Now from the equation of motion, we know that,
\[ \Rightarrow {v^2} = {u^2} + 2as\] …… (1)
Here,
\[v\] is the final velocity
\[u\] is the initial velocity
\[a\] is said to be the acceleration with which the object is moving
\[s\]is the displacement.
From equation (1) we are going to find the acceleration with which the bullet is moving. We know that after passing through the target the bullet comes to rest therefore the final velocity becomes \[v = 0m{s^{ - 1}}\]. Now substituting all the known values in the equation (1) we get,
\[ \Rightarrow 0 = {500^2} + 2a(\dfrac{{10}}{{100}})\]
\[ \Rightarrow a = - {\text{1250000m/s}}\]
The negative sign indicates that the bullet is decreasing in speed.
Now we know the formula for the force from Newton’s second law of motion.
\[ \Rightarrow {{\text{F}}_{av}}{\text{ = ma}}\] ….. (2).
Here \[{{\text{F}}_{av}}\] is the average retarding force.
Now substituting all the known values in the above equation we get,
\[ \Rightarrow {{\text{F}}_{av}}{\text{ = }}\dfrac{{{\text{50}}}}{{1000}}({\text{1250000)}}\]
\[ \Rightarrow {{\text{F}}_{av}}{\text{ = }}62500N\]
Therefore, the average retarding force is found to be \[62500N\]

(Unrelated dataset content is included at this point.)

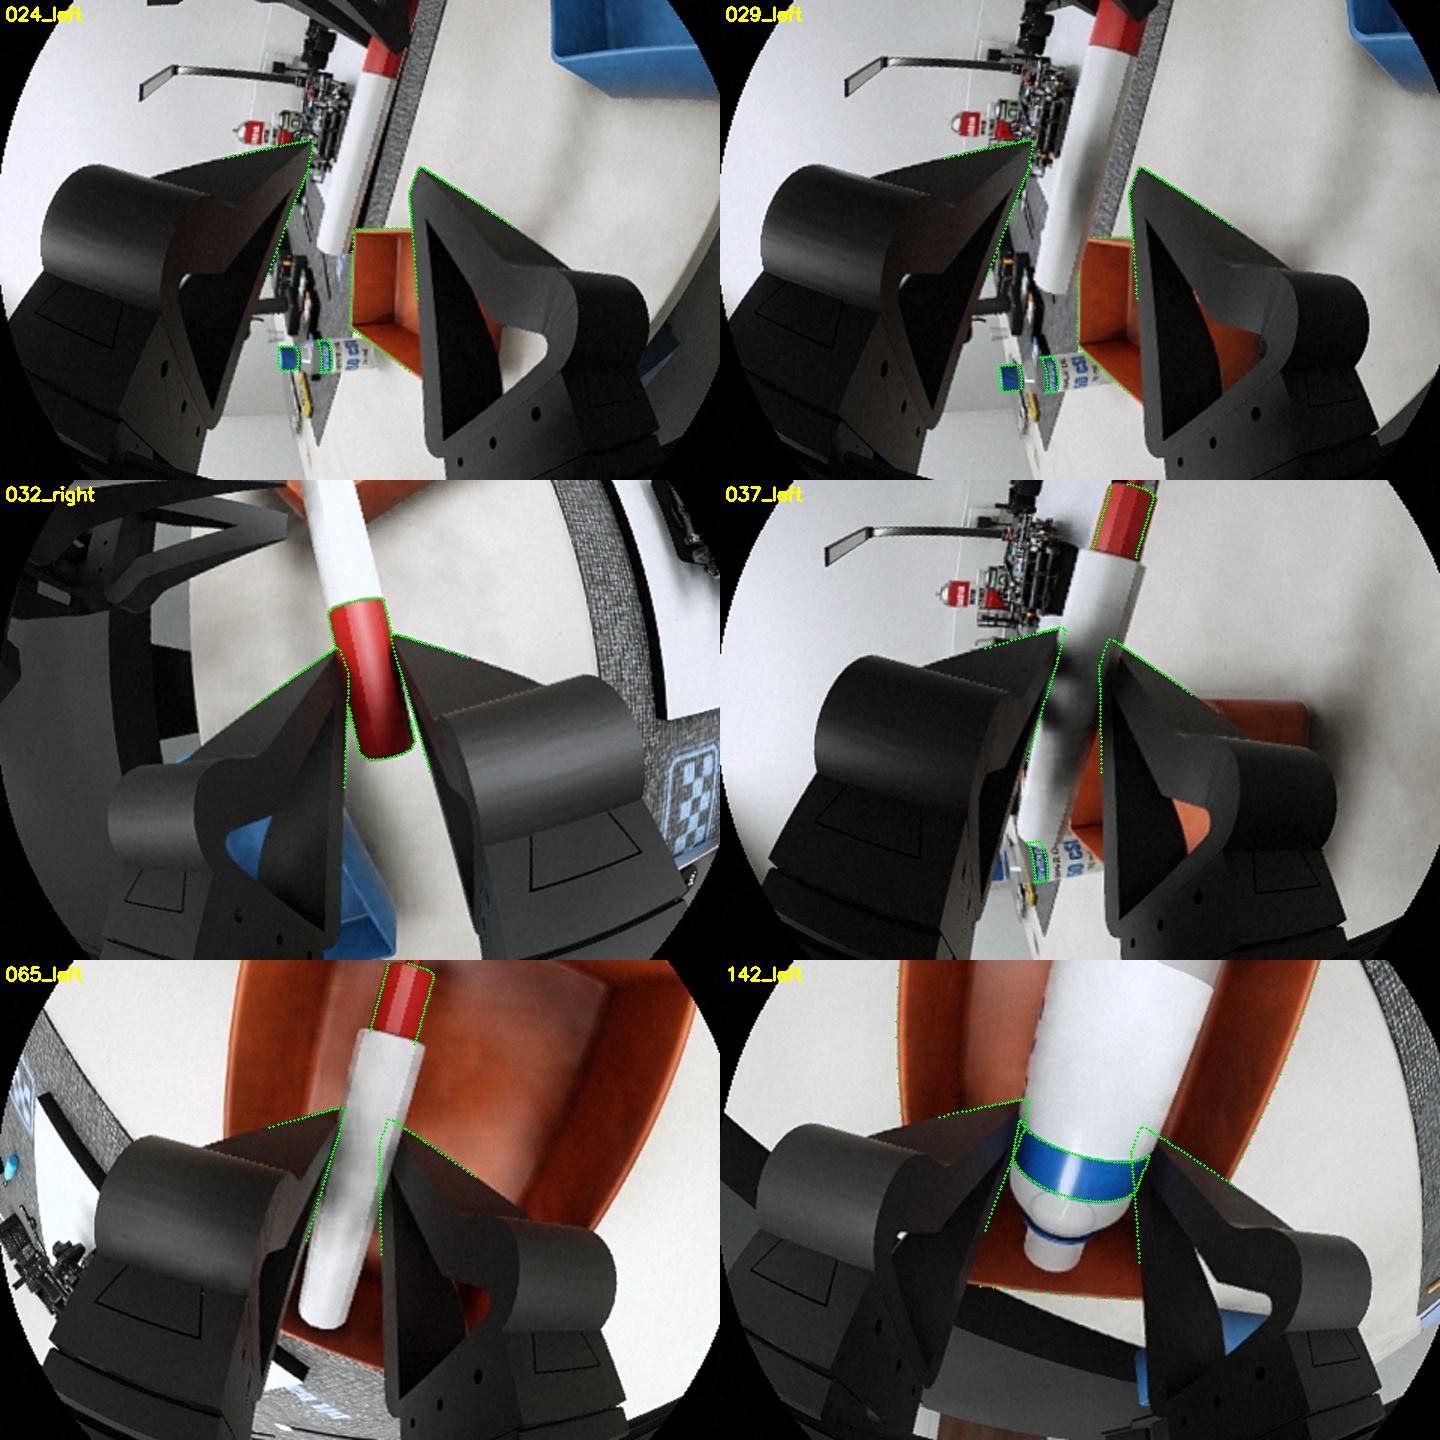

Hence the correct option is C.

Note:
The opposite of acceleration is deceleration. We can only use deceleration in a special case of acceleration and it only applies to the objects slowing down. In our case the bullet is coming to rest after it passes through the target thereby the bullet is slowing down and thus we used the term deceleration. For finding deceleration we simply use the formula for acceleration with a negative sign.